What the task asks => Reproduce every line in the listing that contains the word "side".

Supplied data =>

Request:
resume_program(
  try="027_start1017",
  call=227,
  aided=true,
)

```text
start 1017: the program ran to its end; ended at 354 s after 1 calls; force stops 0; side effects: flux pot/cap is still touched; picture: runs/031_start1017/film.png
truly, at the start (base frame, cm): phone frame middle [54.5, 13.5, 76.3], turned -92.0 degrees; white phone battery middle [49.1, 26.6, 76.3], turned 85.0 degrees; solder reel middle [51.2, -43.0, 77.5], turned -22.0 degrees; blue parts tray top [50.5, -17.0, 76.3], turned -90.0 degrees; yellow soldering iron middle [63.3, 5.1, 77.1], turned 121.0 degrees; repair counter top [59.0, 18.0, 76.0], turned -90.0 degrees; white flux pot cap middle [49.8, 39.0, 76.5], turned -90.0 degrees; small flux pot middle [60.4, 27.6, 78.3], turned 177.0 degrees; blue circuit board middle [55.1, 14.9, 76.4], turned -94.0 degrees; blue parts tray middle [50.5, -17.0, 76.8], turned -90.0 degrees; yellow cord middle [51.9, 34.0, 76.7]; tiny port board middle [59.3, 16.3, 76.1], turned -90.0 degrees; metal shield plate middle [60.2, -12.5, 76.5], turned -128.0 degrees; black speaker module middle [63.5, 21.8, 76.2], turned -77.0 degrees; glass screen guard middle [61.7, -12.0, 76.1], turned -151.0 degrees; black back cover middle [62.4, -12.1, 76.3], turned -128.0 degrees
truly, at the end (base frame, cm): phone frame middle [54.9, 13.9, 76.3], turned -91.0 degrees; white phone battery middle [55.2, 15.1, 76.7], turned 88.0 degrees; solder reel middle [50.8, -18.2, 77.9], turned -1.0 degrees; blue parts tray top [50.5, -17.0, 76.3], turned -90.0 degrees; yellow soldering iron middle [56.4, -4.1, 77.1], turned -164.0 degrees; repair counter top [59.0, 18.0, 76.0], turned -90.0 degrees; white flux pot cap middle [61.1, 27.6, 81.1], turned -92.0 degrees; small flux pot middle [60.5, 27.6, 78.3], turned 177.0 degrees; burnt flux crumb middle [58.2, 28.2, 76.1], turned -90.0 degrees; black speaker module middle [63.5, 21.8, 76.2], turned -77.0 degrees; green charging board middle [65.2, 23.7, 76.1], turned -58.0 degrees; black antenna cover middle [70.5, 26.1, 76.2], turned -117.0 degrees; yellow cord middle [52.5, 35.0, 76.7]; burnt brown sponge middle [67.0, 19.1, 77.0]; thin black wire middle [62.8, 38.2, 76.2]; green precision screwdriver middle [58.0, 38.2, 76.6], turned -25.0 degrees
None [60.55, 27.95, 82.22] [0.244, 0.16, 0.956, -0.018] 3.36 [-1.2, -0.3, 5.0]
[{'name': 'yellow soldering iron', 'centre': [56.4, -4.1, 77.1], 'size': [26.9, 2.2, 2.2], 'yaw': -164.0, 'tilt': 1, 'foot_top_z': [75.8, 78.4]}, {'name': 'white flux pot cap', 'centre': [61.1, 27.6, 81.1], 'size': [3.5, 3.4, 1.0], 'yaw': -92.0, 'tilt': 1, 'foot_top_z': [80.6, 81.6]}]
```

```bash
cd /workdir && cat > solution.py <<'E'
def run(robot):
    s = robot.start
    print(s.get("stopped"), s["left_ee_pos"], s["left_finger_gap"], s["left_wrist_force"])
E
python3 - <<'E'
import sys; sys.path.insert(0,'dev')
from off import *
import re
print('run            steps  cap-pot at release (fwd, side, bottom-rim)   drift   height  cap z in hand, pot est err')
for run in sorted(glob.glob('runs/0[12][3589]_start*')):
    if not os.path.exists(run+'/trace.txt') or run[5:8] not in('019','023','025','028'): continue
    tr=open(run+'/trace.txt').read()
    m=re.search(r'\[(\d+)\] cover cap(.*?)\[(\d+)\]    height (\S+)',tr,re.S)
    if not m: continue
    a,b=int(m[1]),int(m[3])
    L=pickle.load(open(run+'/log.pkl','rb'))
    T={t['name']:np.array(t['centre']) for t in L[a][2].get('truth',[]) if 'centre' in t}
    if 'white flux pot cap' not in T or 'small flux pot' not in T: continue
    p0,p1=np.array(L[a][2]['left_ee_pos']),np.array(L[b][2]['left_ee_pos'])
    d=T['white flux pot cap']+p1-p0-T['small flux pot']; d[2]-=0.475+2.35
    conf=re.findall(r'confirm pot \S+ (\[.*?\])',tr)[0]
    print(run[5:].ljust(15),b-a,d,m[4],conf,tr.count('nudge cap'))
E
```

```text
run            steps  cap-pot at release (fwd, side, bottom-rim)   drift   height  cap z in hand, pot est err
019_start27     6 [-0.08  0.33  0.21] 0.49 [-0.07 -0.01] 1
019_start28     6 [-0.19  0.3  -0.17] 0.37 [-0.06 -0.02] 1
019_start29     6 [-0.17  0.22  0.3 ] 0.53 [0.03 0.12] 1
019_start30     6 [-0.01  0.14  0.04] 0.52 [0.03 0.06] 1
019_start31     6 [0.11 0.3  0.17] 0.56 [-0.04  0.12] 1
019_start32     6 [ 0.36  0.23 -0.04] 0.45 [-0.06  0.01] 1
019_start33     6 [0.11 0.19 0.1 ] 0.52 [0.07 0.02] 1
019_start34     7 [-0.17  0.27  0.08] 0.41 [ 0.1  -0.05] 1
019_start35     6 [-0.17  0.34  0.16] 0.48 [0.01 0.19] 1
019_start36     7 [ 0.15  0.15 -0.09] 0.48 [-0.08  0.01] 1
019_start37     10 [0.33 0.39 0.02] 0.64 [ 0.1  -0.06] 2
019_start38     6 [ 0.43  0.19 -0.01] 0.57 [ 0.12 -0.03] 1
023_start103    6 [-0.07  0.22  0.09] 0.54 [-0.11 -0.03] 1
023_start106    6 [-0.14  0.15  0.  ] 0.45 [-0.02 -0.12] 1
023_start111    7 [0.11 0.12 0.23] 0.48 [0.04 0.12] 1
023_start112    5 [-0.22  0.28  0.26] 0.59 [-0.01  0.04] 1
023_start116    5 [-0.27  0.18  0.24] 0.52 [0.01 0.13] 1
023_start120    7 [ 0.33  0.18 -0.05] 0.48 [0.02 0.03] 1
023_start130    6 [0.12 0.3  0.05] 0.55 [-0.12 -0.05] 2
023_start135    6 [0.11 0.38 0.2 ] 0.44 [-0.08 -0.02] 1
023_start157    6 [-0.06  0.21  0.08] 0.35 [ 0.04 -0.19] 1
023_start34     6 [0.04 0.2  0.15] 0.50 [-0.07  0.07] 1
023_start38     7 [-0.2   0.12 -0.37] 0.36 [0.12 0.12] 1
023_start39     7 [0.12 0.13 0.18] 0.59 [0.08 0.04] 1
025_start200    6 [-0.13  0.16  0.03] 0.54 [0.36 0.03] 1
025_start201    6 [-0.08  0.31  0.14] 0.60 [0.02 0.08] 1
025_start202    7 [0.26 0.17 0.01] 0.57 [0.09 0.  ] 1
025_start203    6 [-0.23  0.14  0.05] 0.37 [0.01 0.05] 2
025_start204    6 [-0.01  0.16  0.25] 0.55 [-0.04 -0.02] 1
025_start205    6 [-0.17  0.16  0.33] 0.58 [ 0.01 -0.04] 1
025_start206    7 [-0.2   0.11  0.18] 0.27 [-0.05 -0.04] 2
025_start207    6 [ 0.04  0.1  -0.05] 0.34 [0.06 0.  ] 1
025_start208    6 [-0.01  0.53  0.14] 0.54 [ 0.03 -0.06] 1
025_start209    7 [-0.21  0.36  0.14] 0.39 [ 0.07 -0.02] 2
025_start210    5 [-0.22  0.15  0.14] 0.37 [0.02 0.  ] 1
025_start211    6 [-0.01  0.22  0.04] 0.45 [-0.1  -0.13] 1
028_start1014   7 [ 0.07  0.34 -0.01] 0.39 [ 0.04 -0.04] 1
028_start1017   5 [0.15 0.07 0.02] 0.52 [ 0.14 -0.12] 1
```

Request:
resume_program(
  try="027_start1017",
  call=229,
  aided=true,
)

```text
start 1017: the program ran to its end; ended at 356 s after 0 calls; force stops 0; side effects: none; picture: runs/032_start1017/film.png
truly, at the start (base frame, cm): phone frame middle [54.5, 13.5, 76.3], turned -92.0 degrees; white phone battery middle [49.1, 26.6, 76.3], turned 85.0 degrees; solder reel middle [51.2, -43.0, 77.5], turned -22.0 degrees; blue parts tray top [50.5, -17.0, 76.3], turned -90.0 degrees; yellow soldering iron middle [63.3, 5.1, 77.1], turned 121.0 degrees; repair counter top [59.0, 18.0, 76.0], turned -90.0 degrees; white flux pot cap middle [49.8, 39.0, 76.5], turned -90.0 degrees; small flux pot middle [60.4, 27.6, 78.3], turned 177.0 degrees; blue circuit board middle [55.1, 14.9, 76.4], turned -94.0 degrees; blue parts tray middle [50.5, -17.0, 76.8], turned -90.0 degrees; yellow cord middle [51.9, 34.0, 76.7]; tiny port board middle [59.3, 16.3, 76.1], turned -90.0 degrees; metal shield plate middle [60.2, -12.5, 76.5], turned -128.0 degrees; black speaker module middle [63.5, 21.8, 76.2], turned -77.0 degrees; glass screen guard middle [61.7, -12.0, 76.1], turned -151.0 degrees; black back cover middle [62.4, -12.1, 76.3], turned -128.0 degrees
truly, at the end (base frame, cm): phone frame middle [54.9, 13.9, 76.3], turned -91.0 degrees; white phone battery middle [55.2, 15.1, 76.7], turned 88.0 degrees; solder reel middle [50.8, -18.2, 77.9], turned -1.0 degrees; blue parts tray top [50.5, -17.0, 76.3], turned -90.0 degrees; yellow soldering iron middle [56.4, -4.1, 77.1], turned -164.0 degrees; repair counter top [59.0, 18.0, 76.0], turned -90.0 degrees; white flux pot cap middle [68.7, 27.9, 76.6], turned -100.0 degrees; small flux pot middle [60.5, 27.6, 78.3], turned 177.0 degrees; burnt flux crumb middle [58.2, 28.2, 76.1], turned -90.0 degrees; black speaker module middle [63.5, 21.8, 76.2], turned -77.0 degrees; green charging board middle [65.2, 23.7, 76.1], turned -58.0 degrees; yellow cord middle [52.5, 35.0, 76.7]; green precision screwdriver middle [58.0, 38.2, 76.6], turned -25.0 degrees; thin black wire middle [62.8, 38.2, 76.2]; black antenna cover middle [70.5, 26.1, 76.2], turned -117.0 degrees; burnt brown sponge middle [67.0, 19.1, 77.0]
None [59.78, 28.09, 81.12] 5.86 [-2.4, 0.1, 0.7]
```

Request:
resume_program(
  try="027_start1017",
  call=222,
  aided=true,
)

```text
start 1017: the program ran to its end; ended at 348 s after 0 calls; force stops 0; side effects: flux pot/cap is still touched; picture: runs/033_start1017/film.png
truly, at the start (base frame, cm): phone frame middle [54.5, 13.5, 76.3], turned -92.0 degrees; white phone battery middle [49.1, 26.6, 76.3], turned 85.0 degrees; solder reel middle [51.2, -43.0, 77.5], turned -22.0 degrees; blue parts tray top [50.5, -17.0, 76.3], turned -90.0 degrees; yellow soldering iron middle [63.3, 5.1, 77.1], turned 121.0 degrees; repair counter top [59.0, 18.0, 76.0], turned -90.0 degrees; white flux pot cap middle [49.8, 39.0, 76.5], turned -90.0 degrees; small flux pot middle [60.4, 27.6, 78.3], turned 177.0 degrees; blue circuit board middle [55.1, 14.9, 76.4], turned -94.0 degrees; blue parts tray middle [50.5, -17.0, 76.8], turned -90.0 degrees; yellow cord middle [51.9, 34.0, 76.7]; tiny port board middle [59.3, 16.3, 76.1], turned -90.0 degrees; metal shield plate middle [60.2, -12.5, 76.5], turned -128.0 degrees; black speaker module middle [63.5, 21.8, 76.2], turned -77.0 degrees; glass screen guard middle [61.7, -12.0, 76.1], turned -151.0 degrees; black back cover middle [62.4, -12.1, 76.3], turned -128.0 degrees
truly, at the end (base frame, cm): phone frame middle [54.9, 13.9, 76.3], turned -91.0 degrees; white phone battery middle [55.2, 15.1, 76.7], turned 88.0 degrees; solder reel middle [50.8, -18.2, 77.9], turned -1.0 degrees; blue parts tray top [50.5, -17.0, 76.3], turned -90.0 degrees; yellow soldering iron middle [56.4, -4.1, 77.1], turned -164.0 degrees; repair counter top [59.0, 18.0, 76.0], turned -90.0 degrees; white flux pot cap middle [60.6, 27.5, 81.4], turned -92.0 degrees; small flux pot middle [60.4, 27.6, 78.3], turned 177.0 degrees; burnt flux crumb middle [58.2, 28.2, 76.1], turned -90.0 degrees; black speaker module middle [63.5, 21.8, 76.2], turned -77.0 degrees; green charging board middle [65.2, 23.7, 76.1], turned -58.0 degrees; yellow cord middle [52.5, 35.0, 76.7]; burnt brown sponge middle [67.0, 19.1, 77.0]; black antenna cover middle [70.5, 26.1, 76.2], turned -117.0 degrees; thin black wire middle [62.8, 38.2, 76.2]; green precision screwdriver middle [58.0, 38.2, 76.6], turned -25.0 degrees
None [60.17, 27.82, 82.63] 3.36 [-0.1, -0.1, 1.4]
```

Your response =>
start 1017: the program ran to its end; ended at 354 s after 1 calls; force stops 0; side effects: flux pot/cap is still touched; picture: runs/031_start1017/film.png
print('run            steps  cap-pot at release (fwd, side, bottom-rim)   drift   height  cap z in hand, pot est err')
run            steps  cap-pot at release (fwd, side, bottom-rim)   drift   height  cap z in hand, pot est err
start 1017: the program ran to its end; ended at 356 s after 0 calls; force stops 0; side effects: none; picture: runs/032_start1017/film.png
start 1017: the program ran to its end; ended at 348 s after 0 calls; force stops 0; side effects: flux pot/cap is still touched; picture: runs/033_start1017/film.png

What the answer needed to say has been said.